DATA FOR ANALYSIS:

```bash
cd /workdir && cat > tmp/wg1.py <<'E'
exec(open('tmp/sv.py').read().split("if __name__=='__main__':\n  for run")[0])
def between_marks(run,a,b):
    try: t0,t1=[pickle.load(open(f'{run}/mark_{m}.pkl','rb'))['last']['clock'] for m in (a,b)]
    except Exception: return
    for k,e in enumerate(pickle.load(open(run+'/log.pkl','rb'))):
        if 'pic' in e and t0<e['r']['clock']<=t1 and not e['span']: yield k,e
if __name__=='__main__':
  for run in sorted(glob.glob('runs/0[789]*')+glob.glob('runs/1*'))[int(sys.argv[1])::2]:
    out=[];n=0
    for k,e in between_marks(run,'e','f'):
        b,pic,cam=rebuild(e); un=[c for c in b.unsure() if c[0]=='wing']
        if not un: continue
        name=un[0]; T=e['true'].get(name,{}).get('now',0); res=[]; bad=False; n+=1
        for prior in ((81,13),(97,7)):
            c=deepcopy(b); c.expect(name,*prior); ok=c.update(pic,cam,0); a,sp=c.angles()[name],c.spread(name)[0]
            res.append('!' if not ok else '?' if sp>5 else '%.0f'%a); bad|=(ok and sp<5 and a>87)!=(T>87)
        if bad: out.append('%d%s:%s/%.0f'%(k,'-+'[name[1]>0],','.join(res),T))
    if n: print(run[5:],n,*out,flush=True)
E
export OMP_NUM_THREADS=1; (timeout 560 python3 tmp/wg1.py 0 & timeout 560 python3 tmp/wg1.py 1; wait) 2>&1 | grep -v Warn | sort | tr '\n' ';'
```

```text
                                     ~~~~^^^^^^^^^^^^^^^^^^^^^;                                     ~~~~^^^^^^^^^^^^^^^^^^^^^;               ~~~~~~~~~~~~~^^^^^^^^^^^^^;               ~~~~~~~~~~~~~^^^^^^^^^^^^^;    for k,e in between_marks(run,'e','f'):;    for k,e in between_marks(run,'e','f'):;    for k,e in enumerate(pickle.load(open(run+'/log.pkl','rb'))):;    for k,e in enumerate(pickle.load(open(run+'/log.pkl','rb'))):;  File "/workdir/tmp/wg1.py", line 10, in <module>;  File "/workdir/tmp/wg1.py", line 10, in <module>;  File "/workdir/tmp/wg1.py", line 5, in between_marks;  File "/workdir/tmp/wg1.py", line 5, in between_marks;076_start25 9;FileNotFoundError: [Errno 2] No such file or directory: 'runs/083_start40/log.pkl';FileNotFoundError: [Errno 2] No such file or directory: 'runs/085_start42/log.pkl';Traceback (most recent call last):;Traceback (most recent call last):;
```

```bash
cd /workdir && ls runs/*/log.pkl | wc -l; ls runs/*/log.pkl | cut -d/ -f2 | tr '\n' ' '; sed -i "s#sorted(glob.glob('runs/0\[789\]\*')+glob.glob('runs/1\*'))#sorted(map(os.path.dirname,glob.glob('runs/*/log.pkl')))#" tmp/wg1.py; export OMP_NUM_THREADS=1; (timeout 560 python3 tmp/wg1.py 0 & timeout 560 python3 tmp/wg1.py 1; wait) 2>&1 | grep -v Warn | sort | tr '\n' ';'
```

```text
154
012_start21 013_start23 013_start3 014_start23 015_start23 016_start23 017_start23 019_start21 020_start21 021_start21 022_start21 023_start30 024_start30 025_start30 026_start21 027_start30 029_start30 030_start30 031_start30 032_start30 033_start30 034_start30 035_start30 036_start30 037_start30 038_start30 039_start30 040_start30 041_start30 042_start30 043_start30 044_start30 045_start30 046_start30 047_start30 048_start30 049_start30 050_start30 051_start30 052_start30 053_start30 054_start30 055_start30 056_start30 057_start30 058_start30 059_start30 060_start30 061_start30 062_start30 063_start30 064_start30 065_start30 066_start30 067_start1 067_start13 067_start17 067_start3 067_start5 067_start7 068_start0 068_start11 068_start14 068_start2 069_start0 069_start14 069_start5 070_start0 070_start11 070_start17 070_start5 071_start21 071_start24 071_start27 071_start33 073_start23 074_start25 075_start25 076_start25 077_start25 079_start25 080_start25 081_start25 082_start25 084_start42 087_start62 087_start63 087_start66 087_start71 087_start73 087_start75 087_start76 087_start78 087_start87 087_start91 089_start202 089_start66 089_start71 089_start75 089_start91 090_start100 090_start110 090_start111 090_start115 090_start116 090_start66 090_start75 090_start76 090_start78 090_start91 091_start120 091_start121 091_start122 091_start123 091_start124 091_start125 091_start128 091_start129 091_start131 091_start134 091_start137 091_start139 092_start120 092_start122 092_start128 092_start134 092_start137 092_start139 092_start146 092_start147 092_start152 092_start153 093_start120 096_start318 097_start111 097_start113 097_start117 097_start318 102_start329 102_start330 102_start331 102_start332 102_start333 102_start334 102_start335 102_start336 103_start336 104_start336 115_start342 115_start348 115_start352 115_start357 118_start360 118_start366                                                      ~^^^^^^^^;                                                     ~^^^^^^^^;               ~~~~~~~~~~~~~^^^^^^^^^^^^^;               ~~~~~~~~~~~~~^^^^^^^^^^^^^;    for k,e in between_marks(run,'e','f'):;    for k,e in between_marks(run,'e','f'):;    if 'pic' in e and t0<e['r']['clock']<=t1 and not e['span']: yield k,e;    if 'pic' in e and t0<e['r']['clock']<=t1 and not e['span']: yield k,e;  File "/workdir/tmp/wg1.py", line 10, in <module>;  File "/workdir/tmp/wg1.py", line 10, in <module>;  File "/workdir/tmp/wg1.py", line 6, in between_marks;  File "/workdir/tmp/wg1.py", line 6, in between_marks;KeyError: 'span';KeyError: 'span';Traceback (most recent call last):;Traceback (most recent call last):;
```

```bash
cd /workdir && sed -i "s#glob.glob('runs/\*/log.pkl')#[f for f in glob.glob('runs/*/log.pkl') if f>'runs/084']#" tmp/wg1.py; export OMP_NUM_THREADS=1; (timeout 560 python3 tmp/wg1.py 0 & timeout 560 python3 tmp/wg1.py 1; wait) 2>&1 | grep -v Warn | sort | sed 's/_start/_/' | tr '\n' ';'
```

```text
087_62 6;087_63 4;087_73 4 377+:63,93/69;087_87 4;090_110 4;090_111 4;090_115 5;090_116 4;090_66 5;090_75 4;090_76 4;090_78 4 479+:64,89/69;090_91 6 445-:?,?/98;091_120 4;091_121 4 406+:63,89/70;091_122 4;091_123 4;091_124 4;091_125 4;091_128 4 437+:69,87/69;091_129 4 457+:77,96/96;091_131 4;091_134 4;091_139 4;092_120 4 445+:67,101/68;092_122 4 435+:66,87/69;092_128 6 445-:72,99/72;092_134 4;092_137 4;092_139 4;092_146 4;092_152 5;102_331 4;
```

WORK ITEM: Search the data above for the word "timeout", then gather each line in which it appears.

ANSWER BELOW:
export OMP_NUM_THREADS=1; (timeout 560 python3 tmp/wg1.py 0 & timeout 560 python3 tmp/wg1.py 1; wait) 2>&1 | grep -v Warn | sort | tr '\n' ';'
cd /workdir && ls runs/*/log.pkl | wc -l; ls runs/*/log.pkl | cut -d/ -f2 | tr '\n' ' '; sed -i "s#sorted(glob.glob('runs/0\[789\]\*')+glob.glob('runs/1\*'))#sorted(map(os.path.dirname,glob.glob('runs/*/log.pkl')))#" tmp/wg1.py; export OMP_NUM_THREADS=1; (timeout 560 python3 tmp/wg1.py 0 & timeout 560 python3 tmp/wg1.py 1; wait) 2>&1 | grep -v Warn | sort | tr '\n' ';'
cd /workdir && sed -i "s#glob.glob('runs/\*/log.pkl')#[f for f in glob.glob('runs/*/log.pkl') if f>'runs/084']#" tmp/wg1.py; export OMP_NUM_THREADS=1; (timeout 560 python3 tmp/wg1.py 0 & timeout 560 python3 tmp/wg1.py 1; wait) 2>&1 | grep -v Warn | sort | sed 's/_start/_/' | tr '\n' ';'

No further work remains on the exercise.